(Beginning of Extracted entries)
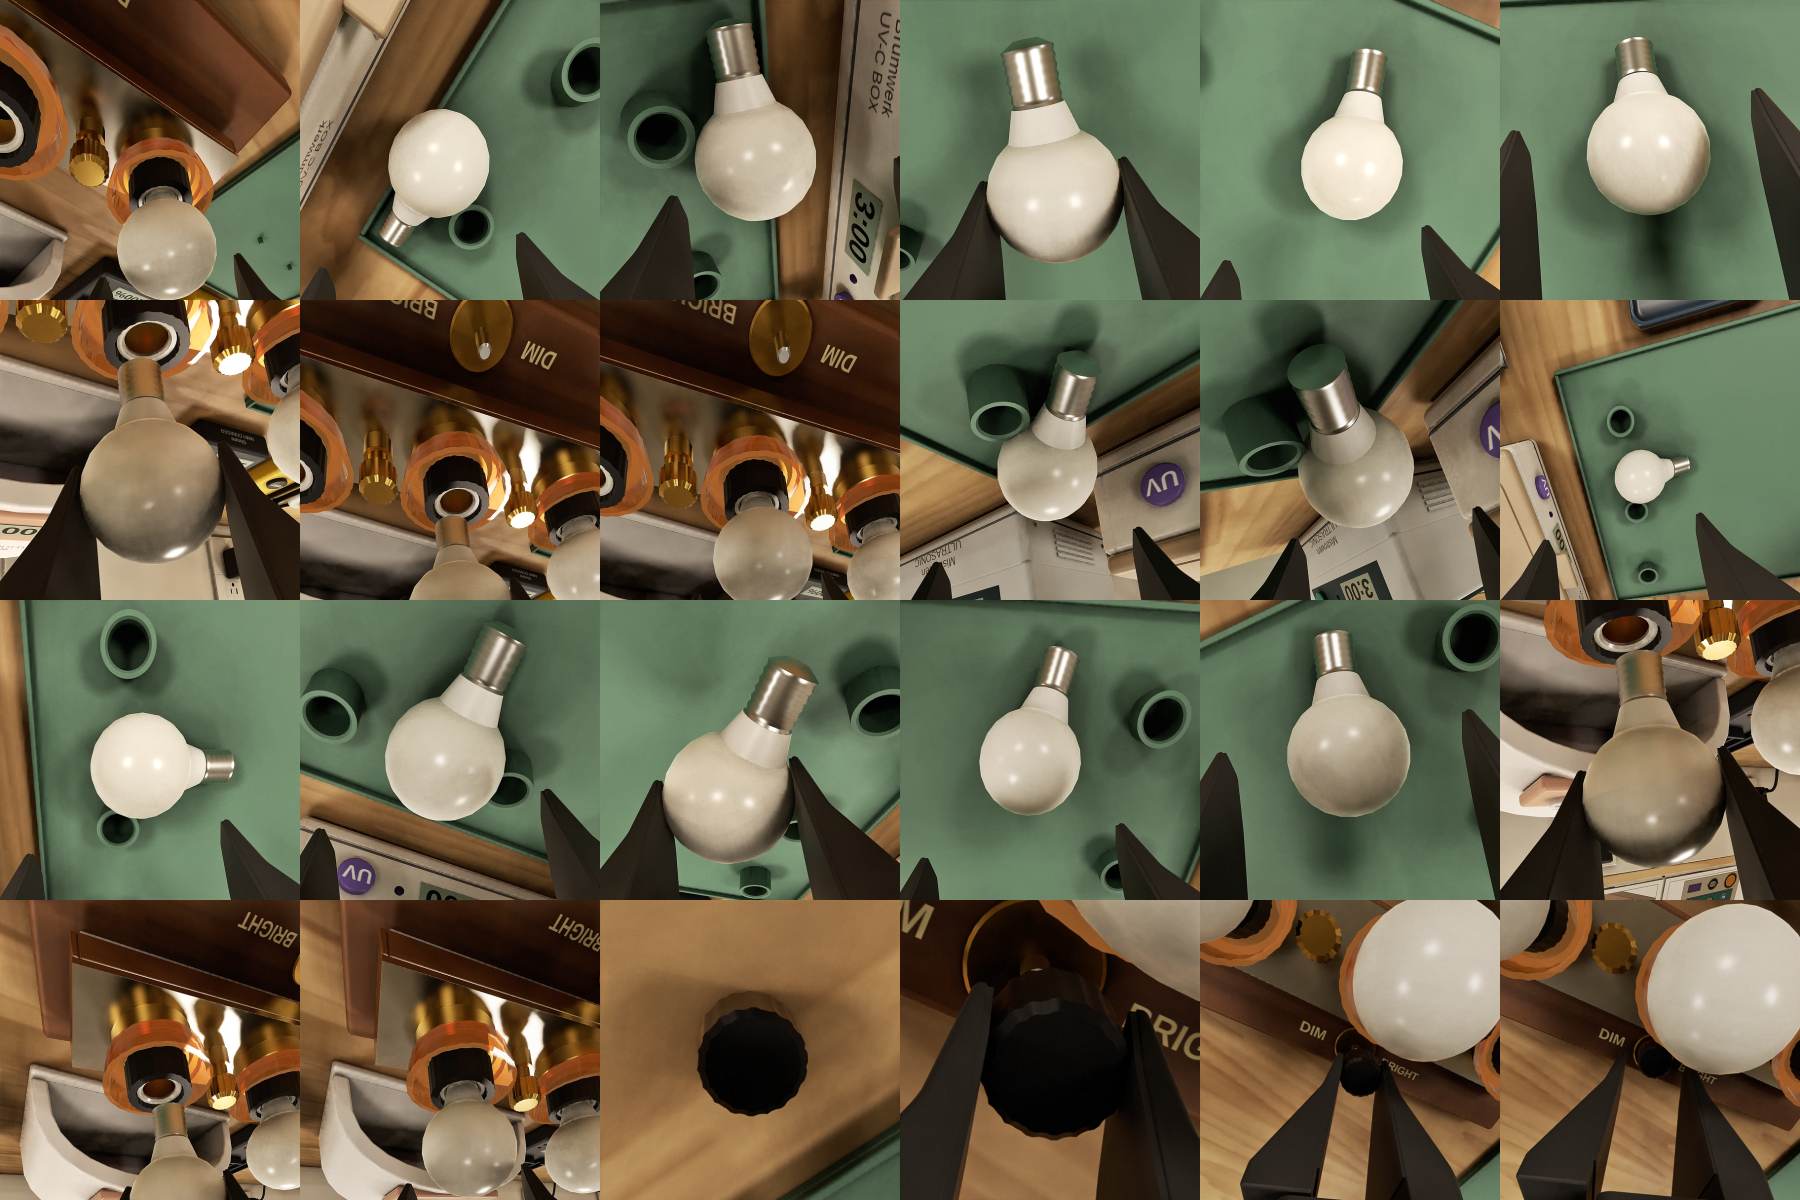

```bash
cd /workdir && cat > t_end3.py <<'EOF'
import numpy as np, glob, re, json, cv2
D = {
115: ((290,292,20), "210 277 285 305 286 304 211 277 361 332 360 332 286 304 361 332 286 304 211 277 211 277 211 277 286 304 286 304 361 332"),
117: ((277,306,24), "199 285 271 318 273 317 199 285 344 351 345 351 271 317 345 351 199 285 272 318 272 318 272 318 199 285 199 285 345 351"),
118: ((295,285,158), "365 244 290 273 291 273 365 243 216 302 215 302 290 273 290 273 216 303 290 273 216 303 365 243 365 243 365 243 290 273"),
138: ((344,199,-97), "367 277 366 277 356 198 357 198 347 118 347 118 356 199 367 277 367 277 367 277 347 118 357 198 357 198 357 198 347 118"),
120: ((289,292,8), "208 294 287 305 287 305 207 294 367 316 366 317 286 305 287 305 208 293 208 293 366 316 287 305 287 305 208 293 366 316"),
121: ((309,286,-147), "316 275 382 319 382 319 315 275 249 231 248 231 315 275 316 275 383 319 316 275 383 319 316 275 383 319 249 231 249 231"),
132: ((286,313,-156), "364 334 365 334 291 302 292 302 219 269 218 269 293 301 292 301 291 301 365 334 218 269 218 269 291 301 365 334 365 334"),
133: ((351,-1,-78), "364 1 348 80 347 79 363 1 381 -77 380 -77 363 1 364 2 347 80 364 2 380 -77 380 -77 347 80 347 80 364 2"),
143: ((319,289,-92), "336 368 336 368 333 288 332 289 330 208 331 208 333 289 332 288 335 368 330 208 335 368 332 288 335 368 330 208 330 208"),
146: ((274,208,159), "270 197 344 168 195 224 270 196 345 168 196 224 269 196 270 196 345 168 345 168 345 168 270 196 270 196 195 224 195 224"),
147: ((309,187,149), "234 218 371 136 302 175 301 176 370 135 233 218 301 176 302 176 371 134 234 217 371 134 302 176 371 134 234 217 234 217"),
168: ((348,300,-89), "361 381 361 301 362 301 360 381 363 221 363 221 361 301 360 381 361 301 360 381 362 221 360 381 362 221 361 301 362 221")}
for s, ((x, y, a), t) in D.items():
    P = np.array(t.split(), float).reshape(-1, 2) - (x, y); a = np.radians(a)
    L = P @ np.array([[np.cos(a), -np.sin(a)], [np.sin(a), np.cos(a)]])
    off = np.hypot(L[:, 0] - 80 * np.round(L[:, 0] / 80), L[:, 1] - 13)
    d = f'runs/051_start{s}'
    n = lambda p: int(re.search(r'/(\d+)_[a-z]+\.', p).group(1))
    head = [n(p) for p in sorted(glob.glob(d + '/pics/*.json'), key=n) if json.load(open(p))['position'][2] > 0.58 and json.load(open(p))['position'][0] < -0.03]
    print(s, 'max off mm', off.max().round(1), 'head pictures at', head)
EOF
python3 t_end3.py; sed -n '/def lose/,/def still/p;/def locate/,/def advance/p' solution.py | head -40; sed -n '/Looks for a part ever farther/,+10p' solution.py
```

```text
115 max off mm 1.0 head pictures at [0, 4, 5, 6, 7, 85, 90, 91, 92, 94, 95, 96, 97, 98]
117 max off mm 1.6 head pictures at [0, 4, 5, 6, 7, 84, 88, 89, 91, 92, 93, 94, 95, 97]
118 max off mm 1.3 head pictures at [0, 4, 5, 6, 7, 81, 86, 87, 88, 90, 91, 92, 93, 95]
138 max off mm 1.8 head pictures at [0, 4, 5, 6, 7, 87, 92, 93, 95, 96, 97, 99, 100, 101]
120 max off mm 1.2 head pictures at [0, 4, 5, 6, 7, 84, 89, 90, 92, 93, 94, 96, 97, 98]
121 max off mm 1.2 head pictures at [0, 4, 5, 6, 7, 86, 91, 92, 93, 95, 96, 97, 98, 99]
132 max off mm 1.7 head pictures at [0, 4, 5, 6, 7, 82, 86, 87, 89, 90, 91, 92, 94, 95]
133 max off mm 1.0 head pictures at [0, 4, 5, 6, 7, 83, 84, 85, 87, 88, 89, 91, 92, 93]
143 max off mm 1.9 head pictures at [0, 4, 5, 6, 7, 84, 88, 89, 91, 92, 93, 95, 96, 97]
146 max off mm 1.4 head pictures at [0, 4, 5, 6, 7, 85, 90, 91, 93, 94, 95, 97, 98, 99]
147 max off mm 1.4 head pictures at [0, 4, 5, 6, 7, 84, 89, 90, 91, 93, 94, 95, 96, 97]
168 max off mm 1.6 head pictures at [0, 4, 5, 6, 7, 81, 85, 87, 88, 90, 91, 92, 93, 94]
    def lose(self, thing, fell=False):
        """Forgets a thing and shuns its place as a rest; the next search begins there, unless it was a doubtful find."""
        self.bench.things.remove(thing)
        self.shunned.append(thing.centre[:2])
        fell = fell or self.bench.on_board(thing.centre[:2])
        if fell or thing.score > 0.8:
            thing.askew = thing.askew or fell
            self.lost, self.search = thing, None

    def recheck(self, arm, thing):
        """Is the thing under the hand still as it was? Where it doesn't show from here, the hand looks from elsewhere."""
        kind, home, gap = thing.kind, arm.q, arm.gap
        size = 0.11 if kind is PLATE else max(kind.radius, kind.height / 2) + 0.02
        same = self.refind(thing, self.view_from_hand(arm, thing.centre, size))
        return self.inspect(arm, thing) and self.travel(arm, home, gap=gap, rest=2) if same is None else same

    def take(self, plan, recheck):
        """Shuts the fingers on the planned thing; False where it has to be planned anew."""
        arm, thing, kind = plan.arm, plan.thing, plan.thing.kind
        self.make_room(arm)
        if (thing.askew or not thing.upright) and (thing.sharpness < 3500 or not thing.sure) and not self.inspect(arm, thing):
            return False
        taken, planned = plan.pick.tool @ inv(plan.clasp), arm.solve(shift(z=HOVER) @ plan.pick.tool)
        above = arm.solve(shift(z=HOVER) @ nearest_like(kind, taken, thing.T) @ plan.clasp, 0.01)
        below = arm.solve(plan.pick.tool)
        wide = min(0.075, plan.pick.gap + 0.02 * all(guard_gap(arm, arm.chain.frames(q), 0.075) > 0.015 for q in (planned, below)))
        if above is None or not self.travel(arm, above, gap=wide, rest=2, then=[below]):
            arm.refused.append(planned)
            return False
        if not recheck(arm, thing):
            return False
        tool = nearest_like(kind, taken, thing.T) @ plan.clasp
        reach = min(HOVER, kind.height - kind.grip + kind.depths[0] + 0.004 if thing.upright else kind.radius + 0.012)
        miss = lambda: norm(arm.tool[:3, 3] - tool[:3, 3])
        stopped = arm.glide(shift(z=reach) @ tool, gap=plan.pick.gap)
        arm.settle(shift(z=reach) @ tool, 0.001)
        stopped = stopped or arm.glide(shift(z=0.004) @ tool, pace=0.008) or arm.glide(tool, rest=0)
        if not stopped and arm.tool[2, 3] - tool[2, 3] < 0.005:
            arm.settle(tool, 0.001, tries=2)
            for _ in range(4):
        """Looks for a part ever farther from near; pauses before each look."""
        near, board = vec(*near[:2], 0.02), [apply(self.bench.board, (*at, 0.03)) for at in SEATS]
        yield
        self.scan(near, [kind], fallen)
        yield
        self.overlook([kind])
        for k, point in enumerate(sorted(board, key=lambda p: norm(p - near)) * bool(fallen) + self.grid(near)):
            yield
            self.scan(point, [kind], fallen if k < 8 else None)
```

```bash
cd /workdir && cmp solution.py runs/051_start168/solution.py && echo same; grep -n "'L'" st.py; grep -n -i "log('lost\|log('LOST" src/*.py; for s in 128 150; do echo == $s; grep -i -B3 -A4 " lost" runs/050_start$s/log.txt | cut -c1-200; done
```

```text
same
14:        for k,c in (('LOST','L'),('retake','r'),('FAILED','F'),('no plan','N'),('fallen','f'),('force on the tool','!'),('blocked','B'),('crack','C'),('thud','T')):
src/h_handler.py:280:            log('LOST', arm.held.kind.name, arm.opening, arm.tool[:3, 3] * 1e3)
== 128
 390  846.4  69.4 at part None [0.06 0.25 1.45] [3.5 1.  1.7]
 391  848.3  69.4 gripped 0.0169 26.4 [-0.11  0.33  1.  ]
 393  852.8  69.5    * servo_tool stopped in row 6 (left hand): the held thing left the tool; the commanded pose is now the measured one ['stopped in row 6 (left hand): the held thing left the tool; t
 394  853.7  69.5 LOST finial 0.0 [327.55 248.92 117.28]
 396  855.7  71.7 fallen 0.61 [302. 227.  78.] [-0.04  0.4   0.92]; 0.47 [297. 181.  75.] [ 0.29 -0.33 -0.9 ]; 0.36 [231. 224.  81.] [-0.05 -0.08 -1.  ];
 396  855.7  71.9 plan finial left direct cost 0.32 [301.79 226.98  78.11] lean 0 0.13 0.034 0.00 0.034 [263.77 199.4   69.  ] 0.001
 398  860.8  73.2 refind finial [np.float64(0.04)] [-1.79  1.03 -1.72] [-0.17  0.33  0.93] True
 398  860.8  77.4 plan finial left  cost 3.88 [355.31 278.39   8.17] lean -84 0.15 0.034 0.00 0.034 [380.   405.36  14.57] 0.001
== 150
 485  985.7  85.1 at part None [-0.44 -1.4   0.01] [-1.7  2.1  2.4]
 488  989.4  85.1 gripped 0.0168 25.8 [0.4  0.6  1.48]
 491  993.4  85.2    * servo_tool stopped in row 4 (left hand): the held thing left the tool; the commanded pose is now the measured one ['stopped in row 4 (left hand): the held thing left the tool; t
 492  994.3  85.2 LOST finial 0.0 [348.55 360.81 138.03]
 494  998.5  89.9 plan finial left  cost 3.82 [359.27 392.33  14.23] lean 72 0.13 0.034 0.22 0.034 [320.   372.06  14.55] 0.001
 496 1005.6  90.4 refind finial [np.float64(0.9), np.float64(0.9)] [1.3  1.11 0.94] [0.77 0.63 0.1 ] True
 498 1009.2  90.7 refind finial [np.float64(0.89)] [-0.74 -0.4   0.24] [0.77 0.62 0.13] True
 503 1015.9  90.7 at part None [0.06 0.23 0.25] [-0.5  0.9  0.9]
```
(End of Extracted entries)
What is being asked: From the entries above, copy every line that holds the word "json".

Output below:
import numpy as np, glob, re, json, cv2
    head = [n(p) for p in sorted(glob.glob(d + '/pics/*.json'), key=n) if json.load(open(p))['position'][2] > 0.58 and json.load(open(p))['position'][0] < -0.03]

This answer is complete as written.